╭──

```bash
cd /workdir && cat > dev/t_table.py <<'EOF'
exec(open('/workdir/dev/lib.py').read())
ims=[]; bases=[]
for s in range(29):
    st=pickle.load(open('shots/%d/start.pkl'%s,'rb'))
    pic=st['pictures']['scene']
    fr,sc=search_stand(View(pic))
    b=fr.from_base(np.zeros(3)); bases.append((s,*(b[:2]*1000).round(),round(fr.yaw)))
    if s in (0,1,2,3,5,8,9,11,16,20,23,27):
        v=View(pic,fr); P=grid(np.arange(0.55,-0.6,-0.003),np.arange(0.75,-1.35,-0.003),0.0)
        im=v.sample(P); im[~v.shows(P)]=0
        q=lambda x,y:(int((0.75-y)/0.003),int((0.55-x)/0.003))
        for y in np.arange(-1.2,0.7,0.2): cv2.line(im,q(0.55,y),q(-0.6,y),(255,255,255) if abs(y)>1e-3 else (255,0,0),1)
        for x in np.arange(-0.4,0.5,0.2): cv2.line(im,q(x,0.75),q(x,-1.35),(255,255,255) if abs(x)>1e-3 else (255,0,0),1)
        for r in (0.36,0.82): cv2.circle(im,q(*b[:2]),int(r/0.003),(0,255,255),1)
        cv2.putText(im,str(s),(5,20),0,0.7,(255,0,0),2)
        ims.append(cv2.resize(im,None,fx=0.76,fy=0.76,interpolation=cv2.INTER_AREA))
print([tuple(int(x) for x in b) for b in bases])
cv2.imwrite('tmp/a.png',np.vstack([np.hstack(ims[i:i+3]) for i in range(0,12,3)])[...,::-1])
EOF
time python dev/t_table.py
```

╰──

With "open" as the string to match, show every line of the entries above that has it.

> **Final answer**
exec(open('/workdir/dev/lib.py').read())
    st=pickle.load(open('shots/%d/start.pkl'%s,'rb'))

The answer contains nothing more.